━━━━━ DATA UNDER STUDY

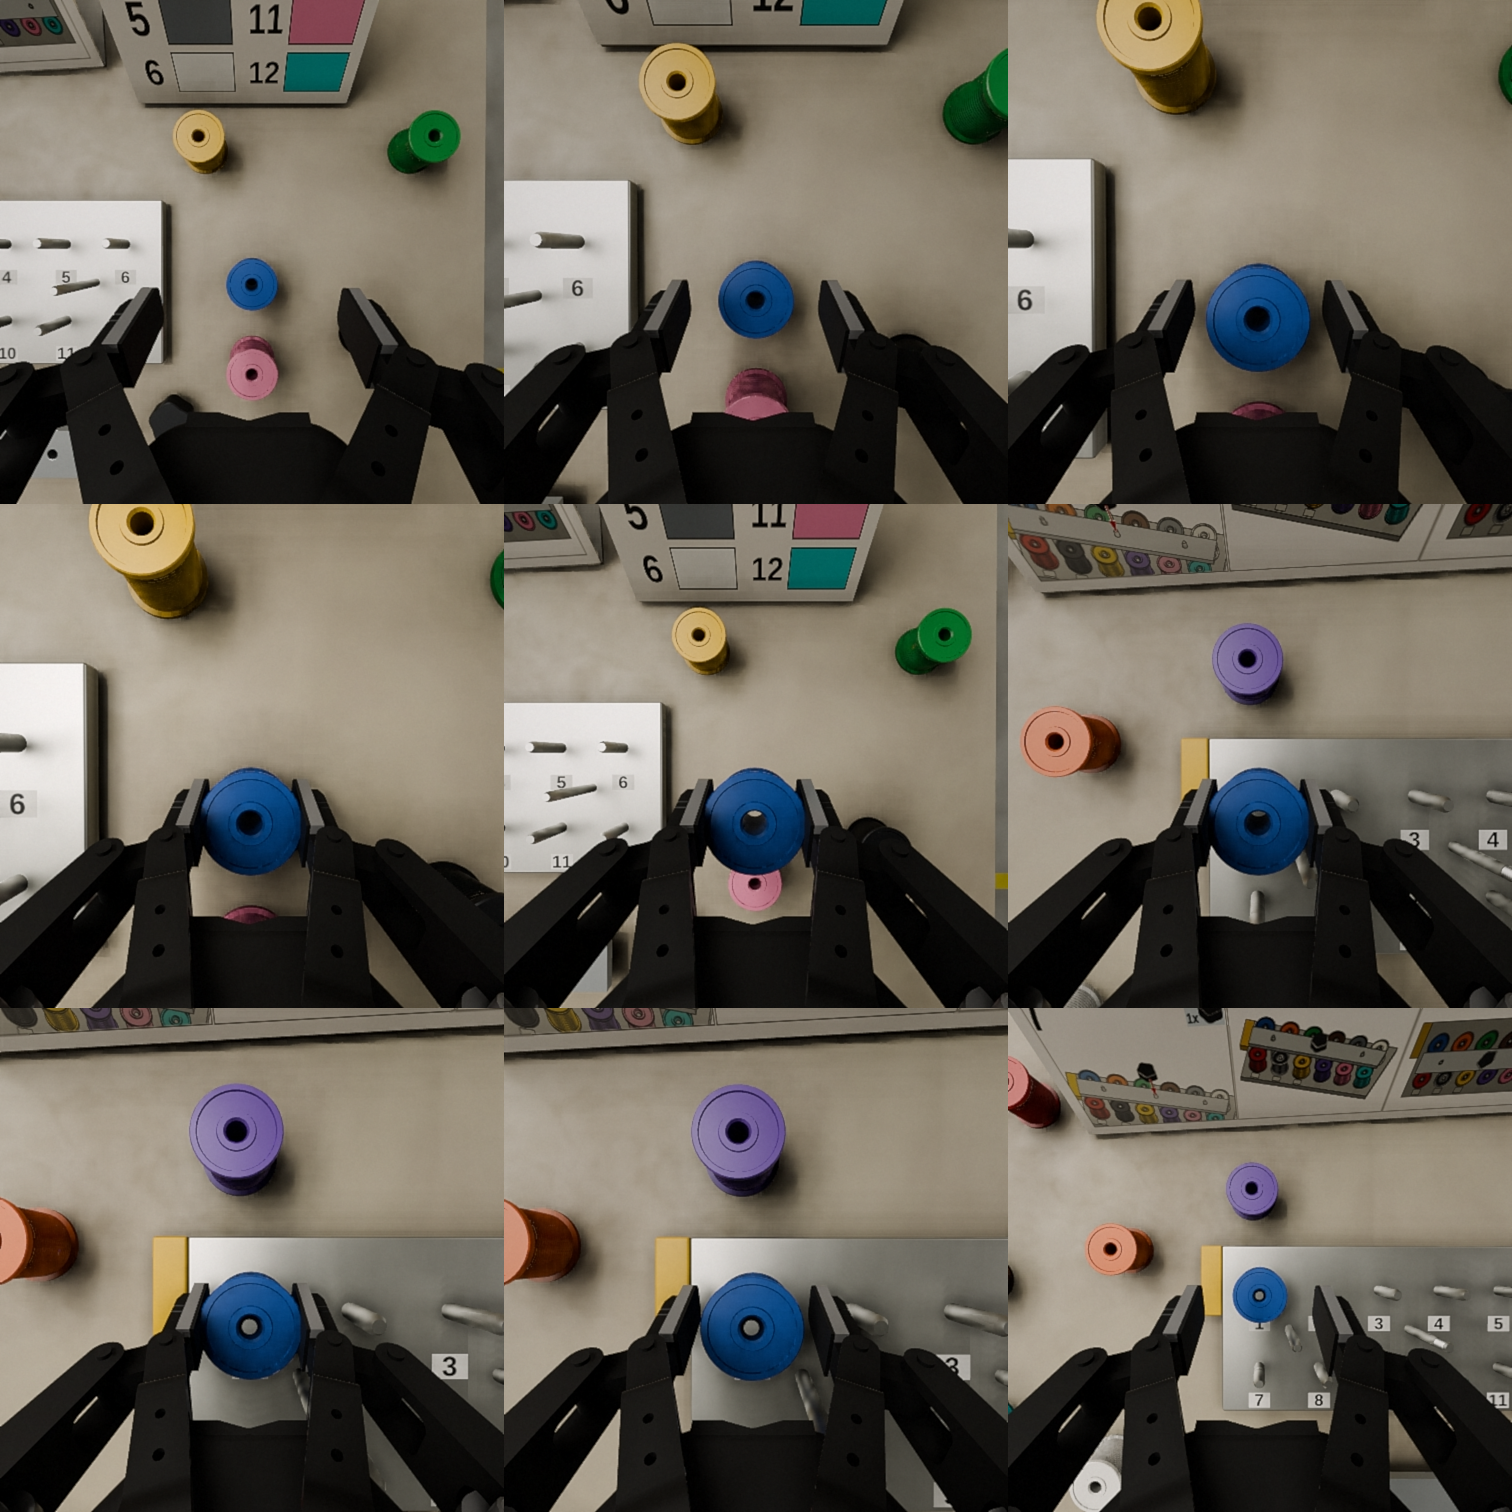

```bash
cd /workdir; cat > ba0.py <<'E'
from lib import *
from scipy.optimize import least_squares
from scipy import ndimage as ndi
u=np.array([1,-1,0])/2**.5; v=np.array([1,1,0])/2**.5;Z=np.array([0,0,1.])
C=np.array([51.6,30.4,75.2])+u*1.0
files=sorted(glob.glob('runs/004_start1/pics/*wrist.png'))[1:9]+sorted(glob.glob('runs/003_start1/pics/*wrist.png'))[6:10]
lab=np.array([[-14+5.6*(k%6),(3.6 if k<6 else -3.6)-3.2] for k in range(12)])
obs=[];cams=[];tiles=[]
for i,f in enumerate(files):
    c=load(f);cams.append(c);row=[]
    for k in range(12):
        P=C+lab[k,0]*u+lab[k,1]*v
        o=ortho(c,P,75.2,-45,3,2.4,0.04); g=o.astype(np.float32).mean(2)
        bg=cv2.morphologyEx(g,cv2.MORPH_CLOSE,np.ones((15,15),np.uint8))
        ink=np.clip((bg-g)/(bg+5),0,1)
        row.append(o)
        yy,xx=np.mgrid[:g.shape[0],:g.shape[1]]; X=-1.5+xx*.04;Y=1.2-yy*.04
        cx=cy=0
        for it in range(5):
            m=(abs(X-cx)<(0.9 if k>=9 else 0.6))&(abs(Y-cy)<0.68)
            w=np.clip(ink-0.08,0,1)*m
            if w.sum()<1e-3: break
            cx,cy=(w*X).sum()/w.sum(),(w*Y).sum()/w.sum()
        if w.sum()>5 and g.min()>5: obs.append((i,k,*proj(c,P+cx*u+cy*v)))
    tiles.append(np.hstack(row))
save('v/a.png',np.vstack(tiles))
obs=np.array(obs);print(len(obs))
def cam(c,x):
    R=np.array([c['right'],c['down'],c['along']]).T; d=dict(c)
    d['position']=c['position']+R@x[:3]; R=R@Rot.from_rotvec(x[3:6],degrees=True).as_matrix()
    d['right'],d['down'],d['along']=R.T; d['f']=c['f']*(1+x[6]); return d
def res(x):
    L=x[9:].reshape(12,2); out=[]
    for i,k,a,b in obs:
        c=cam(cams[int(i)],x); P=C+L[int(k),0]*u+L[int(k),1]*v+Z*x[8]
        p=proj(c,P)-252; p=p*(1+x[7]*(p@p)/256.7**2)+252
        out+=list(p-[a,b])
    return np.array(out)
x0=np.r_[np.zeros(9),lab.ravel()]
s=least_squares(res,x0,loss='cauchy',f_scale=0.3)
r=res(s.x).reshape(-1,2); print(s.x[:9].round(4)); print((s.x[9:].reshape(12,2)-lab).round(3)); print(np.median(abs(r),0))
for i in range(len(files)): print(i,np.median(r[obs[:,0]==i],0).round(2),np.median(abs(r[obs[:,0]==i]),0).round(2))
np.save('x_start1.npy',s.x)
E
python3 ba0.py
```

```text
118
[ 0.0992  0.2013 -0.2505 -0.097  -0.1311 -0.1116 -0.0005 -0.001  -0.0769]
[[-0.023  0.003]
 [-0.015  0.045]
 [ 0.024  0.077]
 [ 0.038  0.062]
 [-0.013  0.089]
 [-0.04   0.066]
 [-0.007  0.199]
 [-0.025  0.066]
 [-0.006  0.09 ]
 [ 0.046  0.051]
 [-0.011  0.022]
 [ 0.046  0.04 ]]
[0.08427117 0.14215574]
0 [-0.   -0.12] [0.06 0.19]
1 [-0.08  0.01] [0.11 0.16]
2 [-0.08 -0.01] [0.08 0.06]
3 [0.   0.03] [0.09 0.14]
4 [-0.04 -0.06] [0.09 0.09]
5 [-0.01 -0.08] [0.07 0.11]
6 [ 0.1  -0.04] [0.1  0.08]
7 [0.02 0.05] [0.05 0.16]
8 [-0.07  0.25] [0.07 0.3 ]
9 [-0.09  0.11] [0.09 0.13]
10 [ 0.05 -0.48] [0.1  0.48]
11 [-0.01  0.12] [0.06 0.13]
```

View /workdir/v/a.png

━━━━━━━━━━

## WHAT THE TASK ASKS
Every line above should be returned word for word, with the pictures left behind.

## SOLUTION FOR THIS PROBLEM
```bash
cd /workdir; cat > ba0.py <<'E'
from lib import *
from scipy.optimize import least_squares
from scipy import ndimage as ndi
u=np.array([1,-1,0])/2**.5; v=np.array([1,1,0])/2**.5;Z=np.array([0,0,1.])
C=np.array([51.6,30.4,75.2])+u*1.0
files=sorted(glob.glob('runs/004_start1/pics/*wrist.png'))[1:9]+sorted(glob.glob('runs/003_start1/pics/*wrist.png'))[6:10]
lab=np.array([[-14+5.6*(k%6),(3.6 if k<6 else -3.6)-3.2] for k in range(12)])
obs=[];cams=[];tiles=[]
for i,f in enumerate(files):
    c=load(f);cams.append(c);row=[]
    for k in range(12):
        P=C+lab[k,0]*u+lab[k,1]*v
        o=ortho(c,P,75.2,-45,3,2.4,0.04); g=o.astype(np.float32).mean(2)
        bg=cv2.morphologyEx(g,cv2.MORPH_CLOSE,np.ones((15,15),np.uint8))
        ink=np.clip((bg-g)/(bg+5),0,1)
        row.append(o)
        yy,xx=np.mgrid[:g.shape[0],:g.shape[1]]; X=-1.5+xx*.04;Y=1.2-yy*.04
        cx=cy=0
        for it in range(5):
            m=(abs(X-cx)<(0.9 if k>=9 else 0.6))&(abs(Y-cy)<0.68)
            w=np.clip(ink-0.08,0,1)*m
            if w.sum()<1e-3: break
            cx,cy=(w*X).sum()/w.sum(),(w*Y).sum()/w.sum()
        if w.sum()>5 and g.min()>5: obs.append((i,k,*proj(c,P+cx*u+cy*v)))
    tiles.append(np.hstack(row))
save('v/a.png',np.vstack(tiles))
obs=np.array(obs);print(len(obs))
def cam(c,x):
    R=np.array([c['right'],c['down'],c['along']]).T; d=dict(c)
    d['position']=c['position']+R@x[:3]; R=R@Rot.from_rotvec(x[3:6],degrees=True).as_matrix()
    d['right'],d['down'],d['along']=R.T; d['f']=c['f']*(1+x[6]); return d
def res(x):
    L=x[9:].reshape(12,2); out=[]
    for i,k,a,b in obs:
        c=cam(cams[int(i)],x); P=C+L[int(k),0]*u+L[int(k),1]*v+Z*x[8]
        p=proj(c,P)-252; p=p*(1+x[7]*(p@p)/256.7**2)+252
        out+=list(p-[a,b])
    return np.array(out)
x0=np.r_[np.zeros(9),lab.ravel()]
s=least_squares(res,x0,loss='cauchy',f_scale=0.3)
r=res(s.x).reshape(-1,2); print(s.x[:9].round(4)); print((s.x[9:].reshape(12,2)-lab).round(3)); print(np.median(abs(r),0))
for i in range(len(files)): print(i,np.median(r[obs[:,0]==i],0).round(2),np.median(abs(r[obs[:,0]==i]),0).round(2))
np.save('x_start1.npy',s.x)
E
python3 ba0.py
```

```text
118
[ 0.0992  0.2013 -0.2505 -0.097  -0.1311 -0.1116 -0.0005 -0.001  -0.0769]
[[-0.023  0.003]
 [-0.015  0.045]
 [ 0.024  0.077]
 [ 0.038  0.062]
 [-0.013  0.089]
 [-0.04   0.066]
 [-0.007  0.199]
 [-0.025  0.066]
 [-0.006  0.09 ]
 [ 0.046  0.051]
 [-0.011  0.022]
 [ 0.046  0.04 ]]
[0.08427117 0.14215574]
0 [-0.   -0.12] [0.06 0.19]
1 [-0.08  0.01] [0.11 0.16]
2 [-0.08 -0.01] [0.08 0.06]
3 [0.   0.03] [0.09 0.14]
4 [-0.04 -0.06] [0.09 0.09]
5 [-0.01 -0.08] [0.07 0.11]
6 [ 0.1  -0.04] [0.1  0.08]
7 [0.02 0.05] [0.05 0.16]
8 [-0.07  0.25] [0.07 0.3 ]
9 [-0.09  0.11] [0.09 0.13]
10 [ 0.05 -0.48] [0.1  0.48]
11 [-0.01  0.12] [0.06 0.13]
```

View /workdir/v/a.png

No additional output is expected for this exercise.